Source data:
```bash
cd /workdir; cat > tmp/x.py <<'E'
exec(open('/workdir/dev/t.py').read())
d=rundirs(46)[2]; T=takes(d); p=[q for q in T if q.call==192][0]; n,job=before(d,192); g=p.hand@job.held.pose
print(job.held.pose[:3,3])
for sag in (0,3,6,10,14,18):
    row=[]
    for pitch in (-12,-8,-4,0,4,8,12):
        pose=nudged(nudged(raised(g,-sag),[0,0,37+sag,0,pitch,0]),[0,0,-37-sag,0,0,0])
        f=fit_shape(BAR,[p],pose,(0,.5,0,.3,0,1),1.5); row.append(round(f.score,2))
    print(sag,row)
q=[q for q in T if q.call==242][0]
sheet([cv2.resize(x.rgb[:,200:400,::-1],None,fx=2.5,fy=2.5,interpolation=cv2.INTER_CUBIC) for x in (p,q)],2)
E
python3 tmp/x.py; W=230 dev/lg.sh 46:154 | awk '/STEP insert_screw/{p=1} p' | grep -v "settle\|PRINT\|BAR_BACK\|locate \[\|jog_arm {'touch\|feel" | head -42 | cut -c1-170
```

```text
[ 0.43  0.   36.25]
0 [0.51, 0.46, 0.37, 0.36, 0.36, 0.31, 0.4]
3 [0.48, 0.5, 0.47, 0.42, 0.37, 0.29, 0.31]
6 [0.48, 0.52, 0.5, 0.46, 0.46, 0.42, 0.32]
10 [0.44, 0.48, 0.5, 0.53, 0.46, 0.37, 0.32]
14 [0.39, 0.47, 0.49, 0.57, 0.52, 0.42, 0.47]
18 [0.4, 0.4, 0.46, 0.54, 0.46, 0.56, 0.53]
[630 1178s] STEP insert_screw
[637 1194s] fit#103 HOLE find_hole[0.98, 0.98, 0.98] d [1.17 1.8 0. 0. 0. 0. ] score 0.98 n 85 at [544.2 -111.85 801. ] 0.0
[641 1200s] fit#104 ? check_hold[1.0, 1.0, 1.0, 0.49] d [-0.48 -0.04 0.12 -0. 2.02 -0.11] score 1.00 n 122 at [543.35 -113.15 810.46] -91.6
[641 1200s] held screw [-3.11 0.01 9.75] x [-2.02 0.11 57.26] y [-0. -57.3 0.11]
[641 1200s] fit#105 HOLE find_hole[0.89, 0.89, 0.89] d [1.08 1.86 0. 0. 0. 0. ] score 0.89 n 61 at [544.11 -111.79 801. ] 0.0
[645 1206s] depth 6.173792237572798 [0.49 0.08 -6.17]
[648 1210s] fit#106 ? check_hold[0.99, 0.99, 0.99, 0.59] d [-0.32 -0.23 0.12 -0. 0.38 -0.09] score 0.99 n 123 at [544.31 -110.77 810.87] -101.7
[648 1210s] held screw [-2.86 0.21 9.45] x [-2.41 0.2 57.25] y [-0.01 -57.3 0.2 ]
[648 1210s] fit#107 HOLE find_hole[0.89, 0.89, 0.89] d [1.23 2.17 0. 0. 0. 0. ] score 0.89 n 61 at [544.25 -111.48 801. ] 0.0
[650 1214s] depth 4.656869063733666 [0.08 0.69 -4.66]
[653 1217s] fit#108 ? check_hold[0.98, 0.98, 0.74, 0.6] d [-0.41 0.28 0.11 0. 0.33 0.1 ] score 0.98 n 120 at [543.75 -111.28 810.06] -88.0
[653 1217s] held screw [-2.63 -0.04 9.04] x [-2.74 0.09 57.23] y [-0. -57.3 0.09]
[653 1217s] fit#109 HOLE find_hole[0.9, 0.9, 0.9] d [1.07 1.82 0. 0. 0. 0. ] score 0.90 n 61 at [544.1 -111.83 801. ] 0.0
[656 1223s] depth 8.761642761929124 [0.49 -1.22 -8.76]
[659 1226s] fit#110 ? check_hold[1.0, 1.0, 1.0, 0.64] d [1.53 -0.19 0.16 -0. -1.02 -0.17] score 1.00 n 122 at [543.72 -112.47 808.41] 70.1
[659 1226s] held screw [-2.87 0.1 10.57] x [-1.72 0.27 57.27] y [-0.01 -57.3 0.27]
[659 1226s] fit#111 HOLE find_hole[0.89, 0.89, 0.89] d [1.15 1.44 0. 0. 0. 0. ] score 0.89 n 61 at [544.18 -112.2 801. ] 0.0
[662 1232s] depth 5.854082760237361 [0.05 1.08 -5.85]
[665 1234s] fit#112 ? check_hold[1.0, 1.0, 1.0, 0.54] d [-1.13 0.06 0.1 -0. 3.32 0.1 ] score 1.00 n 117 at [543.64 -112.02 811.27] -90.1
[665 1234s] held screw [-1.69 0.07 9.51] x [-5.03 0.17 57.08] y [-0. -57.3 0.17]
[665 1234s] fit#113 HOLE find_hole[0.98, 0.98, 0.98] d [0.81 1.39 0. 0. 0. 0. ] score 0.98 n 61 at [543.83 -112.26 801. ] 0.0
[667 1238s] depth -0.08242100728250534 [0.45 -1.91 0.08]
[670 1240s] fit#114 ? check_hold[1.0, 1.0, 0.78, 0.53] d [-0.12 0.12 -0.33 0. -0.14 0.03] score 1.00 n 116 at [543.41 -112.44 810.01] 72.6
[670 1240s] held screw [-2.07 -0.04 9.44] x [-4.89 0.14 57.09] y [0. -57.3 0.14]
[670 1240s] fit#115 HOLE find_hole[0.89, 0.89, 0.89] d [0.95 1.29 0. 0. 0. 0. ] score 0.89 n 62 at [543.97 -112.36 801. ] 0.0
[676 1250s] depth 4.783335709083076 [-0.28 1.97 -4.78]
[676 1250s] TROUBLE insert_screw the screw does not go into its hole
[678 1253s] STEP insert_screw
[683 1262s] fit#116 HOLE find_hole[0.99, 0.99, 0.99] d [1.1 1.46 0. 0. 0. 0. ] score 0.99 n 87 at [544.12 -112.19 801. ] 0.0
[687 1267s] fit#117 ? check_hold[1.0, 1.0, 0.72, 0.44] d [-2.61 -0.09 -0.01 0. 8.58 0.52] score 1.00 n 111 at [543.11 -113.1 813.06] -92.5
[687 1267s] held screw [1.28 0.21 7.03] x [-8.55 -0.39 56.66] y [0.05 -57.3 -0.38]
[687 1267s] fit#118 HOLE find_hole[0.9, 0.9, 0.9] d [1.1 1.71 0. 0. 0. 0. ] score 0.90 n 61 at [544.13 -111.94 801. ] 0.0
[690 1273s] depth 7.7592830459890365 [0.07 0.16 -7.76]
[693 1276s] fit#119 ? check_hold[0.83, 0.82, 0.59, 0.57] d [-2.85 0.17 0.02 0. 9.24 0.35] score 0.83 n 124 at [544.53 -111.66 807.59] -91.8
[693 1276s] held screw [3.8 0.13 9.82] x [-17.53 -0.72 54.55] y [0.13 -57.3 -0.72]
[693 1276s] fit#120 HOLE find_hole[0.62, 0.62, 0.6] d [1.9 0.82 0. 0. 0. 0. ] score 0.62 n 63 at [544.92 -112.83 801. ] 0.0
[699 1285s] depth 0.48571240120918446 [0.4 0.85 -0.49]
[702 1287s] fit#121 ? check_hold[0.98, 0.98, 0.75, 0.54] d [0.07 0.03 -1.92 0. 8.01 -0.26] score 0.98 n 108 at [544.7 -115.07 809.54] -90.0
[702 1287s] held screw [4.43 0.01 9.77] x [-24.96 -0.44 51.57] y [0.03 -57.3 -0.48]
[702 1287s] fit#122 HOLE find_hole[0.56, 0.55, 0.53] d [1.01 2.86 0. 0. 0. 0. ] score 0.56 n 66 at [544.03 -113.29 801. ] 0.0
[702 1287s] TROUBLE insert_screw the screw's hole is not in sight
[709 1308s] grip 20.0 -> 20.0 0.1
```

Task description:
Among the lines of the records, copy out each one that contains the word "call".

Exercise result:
d=rundirs(46)[2]; T=takes(d); p=[q for q in T if q.call==192][0]; n,job=before(d,192); g=p.hand@job.held.pose
q=[q for q in T if q.call==242][0]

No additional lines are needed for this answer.